The vicious twinkle of his early poems is back, but without quite the same autistic glare. The speaker is no longer any kind of persona, projection, other. This book is Roddy Lumsden writing as himself, in memoriam. The old questions and concerns return, but with a somewhat more sublime perspective. Lost love is still lost, but retrieval is no longer the goal. This time it’s a tribute: “you’re lost forever / and the actors who will play us not yet born.” As author of his own requiem/obituary/wake, Lumsden radiates great vitality. Less Walt Whitman than Tom Sawyer, however, he stays focused on the coffin. Ultimately, his sentence hasn’t changed, it’s just been clarified. No need for morbidity to spoil a perfect carnal moment.

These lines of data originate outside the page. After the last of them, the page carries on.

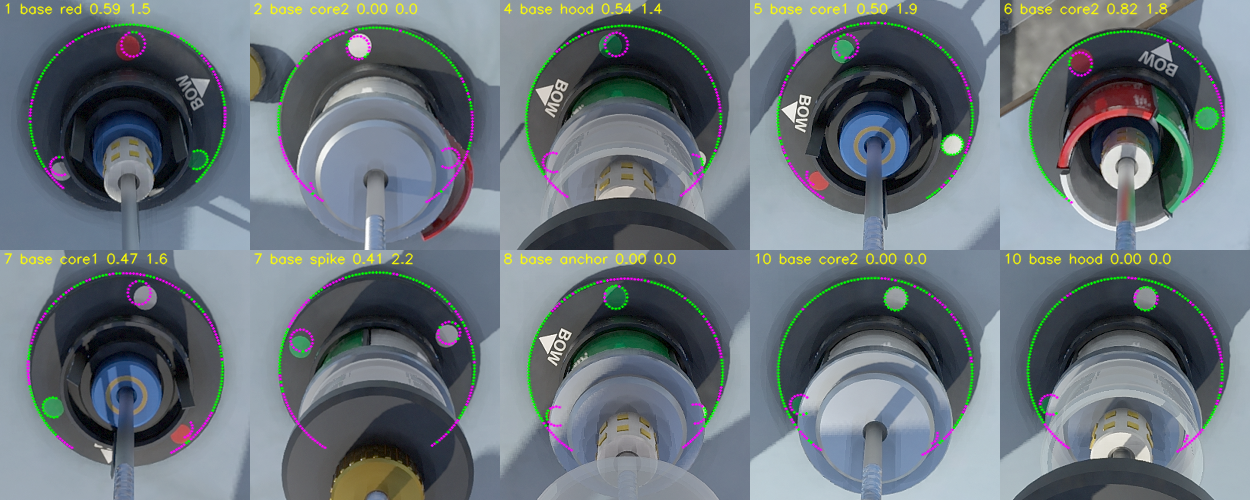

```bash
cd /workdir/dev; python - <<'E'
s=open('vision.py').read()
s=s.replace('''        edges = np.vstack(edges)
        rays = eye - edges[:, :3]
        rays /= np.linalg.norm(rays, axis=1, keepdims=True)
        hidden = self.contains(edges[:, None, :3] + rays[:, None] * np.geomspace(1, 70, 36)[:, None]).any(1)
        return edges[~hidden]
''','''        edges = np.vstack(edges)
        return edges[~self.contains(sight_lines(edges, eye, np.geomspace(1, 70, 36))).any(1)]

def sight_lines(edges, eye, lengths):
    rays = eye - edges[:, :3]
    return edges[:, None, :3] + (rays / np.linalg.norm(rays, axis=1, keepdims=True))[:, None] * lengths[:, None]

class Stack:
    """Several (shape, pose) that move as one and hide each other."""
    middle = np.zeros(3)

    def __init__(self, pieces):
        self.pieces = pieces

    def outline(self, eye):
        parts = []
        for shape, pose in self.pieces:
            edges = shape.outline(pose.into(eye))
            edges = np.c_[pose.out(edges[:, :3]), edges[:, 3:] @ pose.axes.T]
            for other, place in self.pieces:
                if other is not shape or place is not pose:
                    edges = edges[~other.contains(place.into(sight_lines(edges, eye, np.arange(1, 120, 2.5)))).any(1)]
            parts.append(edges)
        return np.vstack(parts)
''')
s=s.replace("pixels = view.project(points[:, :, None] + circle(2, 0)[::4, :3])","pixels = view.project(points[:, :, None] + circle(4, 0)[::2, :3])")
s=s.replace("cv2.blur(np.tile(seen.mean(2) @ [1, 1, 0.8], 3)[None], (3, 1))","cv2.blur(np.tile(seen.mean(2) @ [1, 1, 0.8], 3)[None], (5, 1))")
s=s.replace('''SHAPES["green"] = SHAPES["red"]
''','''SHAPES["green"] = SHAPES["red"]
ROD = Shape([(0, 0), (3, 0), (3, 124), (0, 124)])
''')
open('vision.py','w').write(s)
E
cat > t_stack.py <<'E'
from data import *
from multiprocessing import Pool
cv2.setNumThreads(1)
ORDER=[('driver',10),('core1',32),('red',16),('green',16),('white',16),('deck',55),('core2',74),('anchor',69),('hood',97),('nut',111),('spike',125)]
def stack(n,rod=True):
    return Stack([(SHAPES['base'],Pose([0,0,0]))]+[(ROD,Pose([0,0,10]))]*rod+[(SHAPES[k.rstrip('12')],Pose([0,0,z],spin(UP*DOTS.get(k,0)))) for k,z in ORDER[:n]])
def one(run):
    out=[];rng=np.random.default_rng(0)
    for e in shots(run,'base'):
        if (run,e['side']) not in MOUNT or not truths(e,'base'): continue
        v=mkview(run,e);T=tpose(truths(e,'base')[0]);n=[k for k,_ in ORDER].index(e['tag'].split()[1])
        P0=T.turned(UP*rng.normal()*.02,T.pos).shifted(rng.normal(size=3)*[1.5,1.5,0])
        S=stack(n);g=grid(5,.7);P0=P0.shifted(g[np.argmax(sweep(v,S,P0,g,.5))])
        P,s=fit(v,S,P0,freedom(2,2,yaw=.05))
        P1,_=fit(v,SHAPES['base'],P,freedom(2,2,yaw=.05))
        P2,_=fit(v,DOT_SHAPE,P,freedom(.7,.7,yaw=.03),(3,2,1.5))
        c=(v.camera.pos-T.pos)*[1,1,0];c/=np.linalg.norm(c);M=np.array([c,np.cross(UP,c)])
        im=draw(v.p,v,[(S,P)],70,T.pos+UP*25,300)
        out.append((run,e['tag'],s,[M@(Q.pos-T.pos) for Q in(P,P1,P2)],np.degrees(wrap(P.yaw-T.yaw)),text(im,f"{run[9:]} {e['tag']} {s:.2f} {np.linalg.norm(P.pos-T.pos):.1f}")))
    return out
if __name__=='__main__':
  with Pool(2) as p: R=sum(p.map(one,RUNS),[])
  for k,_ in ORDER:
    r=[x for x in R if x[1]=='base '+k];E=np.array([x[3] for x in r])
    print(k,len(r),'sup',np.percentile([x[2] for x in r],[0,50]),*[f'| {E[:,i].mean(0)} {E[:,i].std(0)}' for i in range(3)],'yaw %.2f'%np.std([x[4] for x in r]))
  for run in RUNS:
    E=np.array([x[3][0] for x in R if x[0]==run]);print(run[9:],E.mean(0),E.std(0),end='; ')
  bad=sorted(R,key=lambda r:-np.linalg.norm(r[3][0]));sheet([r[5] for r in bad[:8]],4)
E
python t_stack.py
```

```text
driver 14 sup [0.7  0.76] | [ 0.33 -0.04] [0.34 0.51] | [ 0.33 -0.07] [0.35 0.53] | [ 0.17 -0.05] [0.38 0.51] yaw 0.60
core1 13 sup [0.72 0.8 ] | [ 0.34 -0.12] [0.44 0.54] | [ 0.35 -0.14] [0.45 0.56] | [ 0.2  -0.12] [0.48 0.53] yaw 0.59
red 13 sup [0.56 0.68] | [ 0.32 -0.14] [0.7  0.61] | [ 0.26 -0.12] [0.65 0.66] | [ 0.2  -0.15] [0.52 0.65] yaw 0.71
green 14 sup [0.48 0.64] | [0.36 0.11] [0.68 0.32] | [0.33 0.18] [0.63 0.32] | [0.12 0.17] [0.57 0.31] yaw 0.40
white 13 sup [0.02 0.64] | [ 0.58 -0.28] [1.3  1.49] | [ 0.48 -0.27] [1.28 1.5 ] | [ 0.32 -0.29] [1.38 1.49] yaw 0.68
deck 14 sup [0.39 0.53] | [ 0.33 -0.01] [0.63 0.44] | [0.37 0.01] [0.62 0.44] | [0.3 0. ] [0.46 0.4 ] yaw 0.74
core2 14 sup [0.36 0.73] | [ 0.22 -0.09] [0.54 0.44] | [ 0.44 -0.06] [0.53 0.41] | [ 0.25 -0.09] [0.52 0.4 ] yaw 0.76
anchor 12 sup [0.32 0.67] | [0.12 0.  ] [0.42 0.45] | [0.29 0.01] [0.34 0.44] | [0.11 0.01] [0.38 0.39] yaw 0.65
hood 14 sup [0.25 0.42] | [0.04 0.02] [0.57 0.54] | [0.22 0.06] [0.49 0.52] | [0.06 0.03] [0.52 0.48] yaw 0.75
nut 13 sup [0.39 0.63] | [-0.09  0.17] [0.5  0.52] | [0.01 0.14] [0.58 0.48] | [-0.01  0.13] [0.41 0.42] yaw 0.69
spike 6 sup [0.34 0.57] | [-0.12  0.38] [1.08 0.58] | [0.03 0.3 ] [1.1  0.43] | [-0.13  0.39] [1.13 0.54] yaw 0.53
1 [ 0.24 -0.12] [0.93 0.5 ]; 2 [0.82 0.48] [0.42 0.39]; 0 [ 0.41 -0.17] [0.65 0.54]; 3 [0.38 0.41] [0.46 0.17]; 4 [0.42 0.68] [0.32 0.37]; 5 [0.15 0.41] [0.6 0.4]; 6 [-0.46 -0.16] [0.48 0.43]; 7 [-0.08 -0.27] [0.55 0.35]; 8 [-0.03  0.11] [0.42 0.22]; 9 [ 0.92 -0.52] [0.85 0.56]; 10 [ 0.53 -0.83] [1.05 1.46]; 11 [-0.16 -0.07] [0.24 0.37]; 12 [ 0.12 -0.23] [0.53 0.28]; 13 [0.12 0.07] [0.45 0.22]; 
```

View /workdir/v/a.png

Not because it’s not there, but because there’s no longer any competition:
Year in, year out, I catch myself at it:
quelling the candle, drawing down the smalls
of the latest literary starlet,
crushing them into a soft, white ball
I launch into a corner. Deep in the carpet,
the dust mites, to whom I am the God of Virility,
gaze upwards gladly at this cotton comet
which guarantees a season of fertility.
For strength of theme, for honesty, for resonance, the selections from Roddy Lumsden Is Dead make up the heart of this collection: “I want love to be hollow, sham; / I long to be held under.”

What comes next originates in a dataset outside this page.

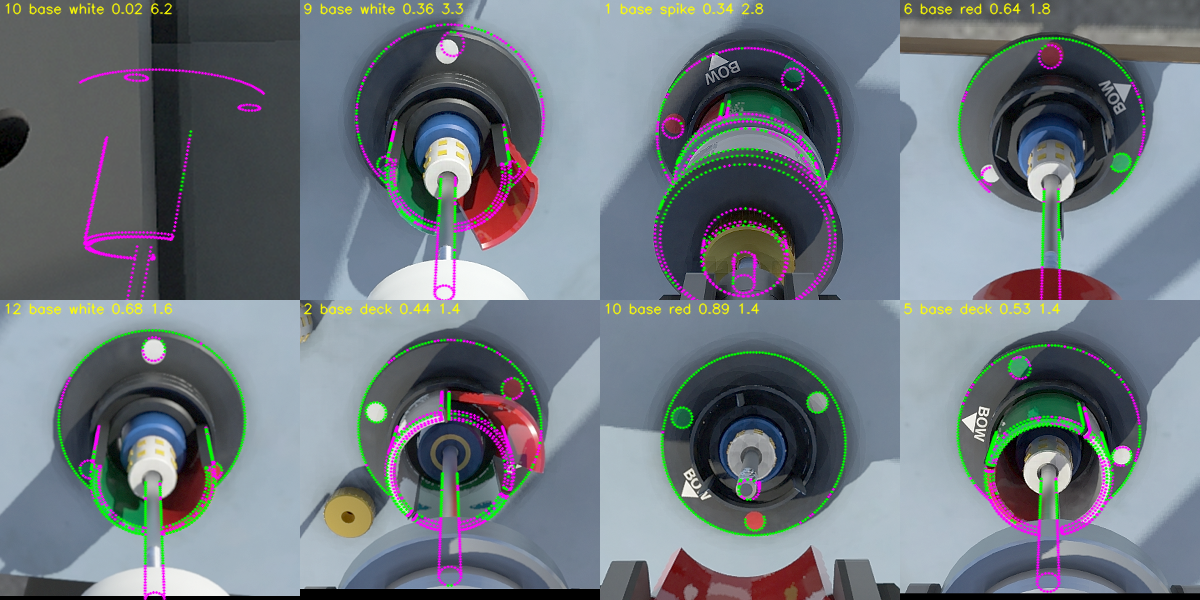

The Bubble Bride––commissioned by a hotel/spa near Lumsden’s home–– is a short, fanciful sequence that more or less serves as an empty parking lot for Lumsden’s flashy skateboard tricks. Linguistic control is the primary concern in this section. Hence the twenty-four lines of verse written in a Scottish dialect so thick Lumsden offers a translation (but doesn’t for another, thirty-two line piece). Hence the following list appearing in the section’s title poem: “a fizzcake fusing in the water, / her ration, her ruddy Romeo, her helping: / a suddy and sizzling Szechuan platter, full.” Lumsden’s technical facility with language is certainly impressive, but it’s a bit like seeing Daniel Day Lewis performing in a low-rent kung-fu flick.

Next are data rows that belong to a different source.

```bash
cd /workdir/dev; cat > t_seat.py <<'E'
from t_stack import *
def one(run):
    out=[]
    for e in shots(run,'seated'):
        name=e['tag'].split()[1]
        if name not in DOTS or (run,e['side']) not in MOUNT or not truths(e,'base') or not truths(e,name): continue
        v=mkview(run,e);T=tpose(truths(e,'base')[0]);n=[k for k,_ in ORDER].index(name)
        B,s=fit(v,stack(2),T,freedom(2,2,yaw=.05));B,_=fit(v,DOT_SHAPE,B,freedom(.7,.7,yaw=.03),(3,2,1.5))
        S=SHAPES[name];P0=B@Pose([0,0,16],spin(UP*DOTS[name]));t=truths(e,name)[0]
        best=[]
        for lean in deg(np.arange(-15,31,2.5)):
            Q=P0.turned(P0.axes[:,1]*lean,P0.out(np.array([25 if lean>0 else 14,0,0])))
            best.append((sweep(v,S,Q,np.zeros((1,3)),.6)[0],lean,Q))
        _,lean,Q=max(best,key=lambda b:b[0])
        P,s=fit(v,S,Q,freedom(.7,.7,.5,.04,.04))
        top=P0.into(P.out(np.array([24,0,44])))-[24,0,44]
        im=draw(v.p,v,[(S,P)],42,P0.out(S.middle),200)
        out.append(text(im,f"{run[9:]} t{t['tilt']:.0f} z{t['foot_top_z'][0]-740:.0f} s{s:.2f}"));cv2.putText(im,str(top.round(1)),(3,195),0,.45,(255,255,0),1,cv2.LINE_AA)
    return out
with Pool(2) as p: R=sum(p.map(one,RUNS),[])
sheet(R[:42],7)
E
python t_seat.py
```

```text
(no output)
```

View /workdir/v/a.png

The newest poems are encouraging. The Drowning Man, a thirty-two poem collection, doesn’t read like a cohesive book so much as a loosely themed poetry journal. Many individual pieces and moments stand out––“when meat rains from the sky, / accept it, love will not be hovering nearby” in “Love Cannot Do” and “why did we heave with our fins and gasp / and leave the swamp, if not to hear / the porch door creak, the strangler on the stair” in “Moments of Terror”––but an integrated work it’s not. Good poems that seem less aptly prefaced with ‘The New Book By’ than with ‘More From.’ One particularly well-crafted (and surprisingly warm) piece seems to indicate a departure for Lumsden from some of the old phantoms:
And though the puppy names you gave embarrass them,
that’s all they have, as they huddle on the quayside,
waiting for the ship you promised would arrive,
a ship they are sure will come.
As the ‘new and selected’ appellation suggests, Mischief Night is a whole-hog introduction to Roddy Lumsden. Some generalities you’ll probably sift out: narrative (or at least intensely lyric) needs drive these poems; although the verse is hopping with linguistic antics, the foci of the language are music and rhetoric (unified imagery is not Lumsden’s strong suit; impact is); and, whip-smart as these poems are, they tend to resist chin-stroking analysis. Throughout Mischief Night the rhymes, the larks, the brutal punch-lines tug Lumsden’s poems off the page and into the living context they describe. It’s not that I’d like to sit down for a heart to heart with Roddy Lumsden. It’s that I’d like to be at the next table over when some unwitting filly joins him for a bite.